Likewise, expecting users to follow written rules and “be nice,” is pretty naive.
(There are also plenty of users who want “conditional” anonymity. They want to be anonymous, but maybe sometimes or with some people not so much. Or maybe they just don’t get it and drop way too much information that they aren’t really anonymous anymore. There should be more discussion amongst kids and newbies online about anonymity. And for the love of all that is good and pure, pick a decent screenname to use online! 🙂 )
What always surprises me about communities like this is how they seem to make this all sound so novel and these issues so new. I mean, we’ve had online forums since before the web. You could be anonymous. You could have some administrative oversight, but otherwise use your ignore feature judiciously. Or just buck up and not internalize people’s negative thoughts towards you.
Maybe we need less control and more ability to grow a thicker skin online? (Nonetheless, there are still lines that end up being crossed which are valid arguments, though they end up in undefined grey areas and slippery slope discussions.)

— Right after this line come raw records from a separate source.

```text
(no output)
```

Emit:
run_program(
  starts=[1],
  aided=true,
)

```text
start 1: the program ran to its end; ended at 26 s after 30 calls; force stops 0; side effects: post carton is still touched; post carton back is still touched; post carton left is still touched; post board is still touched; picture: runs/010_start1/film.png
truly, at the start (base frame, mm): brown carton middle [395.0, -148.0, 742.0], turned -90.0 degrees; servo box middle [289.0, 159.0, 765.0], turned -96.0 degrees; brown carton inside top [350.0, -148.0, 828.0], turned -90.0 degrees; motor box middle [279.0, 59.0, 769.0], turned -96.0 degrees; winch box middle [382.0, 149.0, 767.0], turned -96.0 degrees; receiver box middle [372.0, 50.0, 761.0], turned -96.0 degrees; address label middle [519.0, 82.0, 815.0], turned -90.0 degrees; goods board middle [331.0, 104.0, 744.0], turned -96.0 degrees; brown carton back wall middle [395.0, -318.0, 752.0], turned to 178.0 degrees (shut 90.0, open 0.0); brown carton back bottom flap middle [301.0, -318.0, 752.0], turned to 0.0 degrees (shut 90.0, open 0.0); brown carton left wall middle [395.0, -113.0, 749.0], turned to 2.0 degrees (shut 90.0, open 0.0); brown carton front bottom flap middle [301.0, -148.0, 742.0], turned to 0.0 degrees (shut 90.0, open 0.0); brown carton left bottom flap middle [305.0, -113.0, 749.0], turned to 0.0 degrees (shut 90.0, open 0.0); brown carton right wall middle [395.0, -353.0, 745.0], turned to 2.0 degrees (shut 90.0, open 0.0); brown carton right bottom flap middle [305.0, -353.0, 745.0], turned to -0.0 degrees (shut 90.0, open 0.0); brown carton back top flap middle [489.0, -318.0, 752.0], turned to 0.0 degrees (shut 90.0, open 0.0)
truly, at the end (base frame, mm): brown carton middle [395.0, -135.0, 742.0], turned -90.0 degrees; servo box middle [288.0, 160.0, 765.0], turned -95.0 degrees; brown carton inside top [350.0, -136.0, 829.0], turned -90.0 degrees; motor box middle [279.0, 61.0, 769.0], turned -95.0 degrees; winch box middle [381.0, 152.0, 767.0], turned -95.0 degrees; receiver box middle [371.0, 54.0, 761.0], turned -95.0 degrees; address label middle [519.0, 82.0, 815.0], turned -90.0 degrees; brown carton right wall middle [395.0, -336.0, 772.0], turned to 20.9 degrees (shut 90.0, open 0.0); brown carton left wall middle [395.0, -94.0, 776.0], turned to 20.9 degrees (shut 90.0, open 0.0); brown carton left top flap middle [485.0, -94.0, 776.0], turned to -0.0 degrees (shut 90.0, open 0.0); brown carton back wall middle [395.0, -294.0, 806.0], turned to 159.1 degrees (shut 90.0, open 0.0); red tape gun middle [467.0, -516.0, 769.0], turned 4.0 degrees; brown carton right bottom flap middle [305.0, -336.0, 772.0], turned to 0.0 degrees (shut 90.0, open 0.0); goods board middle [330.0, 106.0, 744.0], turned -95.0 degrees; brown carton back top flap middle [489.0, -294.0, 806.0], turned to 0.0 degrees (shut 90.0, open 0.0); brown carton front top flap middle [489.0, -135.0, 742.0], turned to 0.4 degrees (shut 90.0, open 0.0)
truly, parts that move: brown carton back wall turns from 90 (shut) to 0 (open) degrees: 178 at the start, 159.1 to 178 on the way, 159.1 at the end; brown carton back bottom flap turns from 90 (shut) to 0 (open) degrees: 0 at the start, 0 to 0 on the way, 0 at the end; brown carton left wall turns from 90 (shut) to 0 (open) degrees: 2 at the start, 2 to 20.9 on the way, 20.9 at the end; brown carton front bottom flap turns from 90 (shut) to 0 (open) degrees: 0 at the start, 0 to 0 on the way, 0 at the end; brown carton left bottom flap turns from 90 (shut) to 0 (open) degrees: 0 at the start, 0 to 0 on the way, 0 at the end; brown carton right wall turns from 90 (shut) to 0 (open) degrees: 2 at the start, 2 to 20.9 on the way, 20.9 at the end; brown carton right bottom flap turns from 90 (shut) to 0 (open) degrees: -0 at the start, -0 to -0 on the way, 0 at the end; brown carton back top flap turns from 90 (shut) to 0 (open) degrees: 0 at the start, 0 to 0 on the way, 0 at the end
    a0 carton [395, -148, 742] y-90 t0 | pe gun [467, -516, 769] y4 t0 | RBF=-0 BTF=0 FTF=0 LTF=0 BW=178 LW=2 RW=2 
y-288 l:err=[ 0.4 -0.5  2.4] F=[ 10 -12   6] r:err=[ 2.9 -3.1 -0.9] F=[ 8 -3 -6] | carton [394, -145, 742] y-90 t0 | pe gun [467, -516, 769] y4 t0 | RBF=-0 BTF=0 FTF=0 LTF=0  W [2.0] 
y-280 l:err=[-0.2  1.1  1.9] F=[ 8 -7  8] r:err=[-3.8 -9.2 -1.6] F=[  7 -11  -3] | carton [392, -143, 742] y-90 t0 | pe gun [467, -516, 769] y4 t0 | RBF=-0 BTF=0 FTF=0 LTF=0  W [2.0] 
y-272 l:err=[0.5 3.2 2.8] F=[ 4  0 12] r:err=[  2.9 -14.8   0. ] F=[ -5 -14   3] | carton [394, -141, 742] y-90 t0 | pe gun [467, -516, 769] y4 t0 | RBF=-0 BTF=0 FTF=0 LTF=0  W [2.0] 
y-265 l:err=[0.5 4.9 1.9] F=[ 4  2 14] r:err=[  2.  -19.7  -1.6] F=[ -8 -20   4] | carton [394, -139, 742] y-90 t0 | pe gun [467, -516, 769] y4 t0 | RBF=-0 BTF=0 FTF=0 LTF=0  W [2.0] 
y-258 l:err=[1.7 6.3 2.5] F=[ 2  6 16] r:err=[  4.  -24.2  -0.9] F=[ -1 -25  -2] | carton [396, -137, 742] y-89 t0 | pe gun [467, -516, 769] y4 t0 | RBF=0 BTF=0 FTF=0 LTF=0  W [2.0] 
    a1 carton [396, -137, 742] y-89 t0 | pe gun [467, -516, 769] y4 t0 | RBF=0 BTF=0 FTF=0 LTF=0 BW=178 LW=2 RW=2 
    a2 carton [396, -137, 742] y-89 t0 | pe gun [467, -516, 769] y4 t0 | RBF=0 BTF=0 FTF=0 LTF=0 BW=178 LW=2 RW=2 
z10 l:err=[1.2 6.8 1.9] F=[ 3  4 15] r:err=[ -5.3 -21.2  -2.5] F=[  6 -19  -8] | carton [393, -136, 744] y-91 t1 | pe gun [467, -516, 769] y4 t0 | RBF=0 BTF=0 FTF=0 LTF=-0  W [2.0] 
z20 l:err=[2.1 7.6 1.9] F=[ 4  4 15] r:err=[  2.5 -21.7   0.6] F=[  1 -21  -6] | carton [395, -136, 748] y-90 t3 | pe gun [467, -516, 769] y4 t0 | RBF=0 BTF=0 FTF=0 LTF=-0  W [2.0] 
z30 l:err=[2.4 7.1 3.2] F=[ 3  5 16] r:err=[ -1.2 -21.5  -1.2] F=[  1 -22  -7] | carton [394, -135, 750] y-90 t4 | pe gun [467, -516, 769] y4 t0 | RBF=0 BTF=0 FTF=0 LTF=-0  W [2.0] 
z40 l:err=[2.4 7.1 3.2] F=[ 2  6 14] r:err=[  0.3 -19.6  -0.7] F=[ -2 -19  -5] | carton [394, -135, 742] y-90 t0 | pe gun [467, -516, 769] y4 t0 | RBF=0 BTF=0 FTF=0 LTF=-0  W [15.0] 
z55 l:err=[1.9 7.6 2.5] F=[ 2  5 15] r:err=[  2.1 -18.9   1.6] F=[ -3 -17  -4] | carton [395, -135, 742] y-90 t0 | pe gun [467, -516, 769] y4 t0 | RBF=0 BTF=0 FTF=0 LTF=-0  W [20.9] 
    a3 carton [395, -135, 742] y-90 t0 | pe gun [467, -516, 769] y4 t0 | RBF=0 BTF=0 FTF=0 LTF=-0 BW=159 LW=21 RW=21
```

Maybe some of the issues on sites like Secret could be a way to never actually have persistent content. If someone wants an answer to a question or whatever, maybe they can opt in a discussion to be public or persistent, but everything else falls out of existence after x days or y inactivity. So much about defamation and other things is due to the permanent nature of all of this online data; things like this are said on playgrounds, in bars, and amongst social groups all the time through the course of history, but aren’t such a big deal due to the transient nature of spoken words into the air.
(By the by, being able to call yourself the Secret CEO is probably eternally amusing in itself! Or Secret Tech Support or whatever.)